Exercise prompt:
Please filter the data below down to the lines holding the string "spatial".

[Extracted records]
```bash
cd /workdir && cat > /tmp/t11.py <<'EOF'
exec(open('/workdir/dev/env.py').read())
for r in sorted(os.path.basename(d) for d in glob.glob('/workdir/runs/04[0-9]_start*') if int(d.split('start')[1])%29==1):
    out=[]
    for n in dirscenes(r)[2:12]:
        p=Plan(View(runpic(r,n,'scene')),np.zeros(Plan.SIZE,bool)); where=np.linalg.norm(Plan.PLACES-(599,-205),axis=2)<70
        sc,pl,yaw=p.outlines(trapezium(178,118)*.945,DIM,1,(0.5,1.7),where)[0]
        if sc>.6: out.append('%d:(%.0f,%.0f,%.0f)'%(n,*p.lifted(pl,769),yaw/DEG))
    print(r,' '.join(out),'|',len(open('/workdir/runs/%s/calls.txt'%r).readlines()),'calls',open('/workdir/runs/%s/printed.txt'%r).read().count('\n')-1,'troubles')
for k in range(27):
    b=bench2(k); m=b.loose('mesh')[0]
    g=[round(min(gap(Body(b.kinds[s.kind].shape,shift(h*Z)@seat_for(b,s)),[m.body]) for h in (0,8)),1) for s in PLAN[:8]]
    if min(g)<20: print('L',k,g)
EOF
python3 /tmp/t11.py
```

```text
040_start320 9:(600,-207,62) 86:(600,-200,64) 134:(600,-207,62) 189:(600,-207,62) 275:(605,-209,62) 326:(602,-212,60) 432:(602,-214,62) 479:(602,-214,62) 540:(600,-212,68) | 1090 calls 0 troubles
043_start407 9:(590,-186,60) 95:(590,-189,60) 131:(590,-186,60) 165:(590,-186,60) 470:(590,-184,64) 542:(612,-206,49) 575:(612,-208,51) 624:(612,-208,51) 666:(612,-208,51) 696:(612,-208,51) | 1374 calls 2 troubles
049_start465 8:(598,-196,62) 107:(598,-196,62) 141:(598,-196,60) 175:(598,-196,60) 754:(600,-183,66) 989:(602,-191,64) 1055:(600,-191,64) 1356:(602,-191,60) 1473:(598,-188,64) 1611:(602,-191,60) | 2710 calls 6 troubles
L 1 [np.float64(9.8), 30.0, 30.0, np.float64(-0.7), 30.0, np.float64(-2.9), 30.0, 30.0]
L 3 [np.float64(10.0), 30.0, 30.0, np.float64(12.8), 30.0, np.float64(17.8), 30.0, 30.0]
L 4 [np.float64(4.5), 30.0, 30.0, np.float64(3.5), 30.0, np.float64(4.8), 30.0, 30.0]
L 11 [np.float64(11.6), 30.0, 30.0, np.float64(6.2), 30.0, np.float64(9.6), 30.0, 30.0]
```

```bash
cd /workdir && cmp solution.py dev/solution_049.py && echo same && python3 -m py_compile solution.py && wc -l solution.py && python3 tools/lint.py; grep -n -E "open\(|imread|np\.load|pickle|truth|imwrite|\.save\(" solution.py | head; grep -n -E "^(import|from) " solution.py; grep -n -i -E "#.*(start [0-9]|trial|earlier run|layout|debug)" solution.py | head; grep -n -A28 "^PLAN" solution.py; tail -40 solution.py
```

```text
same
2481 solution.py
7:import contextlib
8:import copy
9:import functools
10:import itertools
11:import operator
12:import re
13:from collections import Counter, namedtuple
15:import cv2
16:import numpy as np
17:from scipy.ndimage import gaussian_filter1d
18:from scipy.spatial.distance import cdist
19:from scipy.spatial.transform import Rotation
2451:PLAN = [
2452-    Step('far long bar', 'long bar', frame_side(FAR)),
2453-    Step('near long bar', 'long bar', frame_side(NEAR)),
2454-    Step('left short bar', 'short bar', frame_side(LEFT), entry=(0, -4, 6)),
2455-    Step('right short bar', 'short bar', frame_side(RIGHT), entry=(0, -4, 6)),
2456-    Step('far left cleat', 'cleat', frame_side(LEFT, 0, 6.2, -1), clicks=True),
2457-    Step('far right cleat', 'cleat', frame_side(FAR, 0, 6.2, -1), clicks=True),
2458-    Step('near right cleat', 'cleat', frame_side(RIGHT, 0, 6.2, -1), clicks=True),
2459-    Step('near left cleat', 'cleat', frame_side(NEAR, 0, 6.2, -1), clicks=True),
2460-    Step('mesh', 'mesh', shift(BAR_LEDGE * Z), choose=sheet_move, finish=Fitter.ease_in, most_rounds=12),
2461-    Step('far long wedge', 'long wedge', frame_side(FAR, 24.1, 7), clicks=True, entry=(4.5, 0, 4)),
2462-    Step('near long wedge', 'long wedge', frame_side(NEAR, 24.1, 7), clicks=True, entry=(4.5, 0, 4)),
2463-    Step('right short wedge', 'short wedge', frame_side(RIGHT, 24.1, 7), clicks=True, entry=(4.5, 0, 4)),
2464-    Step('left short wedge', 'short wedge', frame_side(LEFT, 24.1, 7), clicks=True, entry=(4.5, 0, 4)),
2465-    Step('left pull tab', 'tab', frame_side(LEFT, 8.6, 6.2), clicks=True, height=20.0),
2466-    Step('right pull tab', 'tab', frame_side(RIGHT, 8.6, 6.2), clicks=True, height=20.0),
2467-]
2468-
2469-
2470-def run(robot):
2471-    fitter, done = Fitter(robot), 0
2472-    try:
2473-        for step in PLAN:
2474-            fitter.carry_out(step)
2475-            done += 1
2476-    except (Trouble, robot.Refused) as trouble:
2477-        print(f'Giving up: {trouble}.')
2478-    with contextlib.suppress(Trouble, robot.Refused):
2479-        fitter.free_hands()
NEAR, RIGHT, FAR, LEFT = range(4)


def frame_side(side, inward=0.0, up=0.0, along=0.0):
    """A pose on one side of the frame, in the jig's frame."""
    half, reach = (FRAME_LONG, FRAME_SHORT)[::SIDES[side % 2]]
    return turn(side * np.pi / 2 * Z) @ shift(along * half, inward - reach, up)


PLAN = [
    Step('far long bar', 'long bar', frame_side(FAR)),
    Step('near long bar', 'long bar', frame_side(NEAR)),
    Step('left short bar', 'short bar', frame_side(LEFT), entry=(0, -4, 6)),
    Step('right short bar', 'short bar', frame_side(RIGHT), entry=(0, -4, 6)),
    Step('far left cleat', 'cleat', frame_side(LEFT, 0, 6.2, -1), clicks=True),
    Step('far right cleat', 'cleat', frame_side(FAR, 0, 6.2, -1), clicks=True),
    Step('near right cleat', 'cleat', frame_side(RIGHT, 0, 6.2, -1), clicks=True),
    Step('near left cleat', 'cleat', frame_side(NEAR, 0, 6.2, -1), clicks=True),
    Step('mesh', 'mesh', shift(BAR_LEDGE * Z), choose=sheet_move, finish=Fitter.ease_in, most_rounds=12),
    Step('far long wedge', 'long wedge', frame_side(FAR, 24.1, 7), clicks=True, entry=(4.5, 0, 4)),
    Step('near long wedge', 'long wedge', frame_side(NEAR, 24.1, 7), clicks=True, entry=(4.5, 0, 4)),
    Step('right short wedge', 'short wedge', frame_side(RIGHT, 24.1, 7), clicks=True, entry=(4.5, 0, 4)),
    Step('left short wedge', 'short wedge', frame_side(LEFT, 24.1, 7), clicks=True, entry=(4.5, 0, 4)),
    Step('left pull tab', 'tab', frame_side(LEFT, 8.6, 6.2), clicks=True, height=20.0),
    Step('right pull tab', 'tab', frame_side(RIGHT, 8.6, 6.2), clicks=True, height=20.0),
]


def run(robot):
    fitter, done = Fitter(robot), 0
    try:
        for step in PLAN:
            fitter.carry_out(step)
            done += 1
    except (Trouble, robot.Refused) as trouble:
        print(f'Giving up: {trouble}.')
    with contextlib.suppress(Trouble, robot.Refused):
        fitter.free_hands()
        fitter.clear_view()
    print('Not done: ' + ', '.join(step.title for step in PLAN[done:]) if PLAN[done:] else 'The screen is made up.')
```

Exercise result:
18:from scipy.spatial.distance import cdist
19:from scipy.spatial.transform import Rotation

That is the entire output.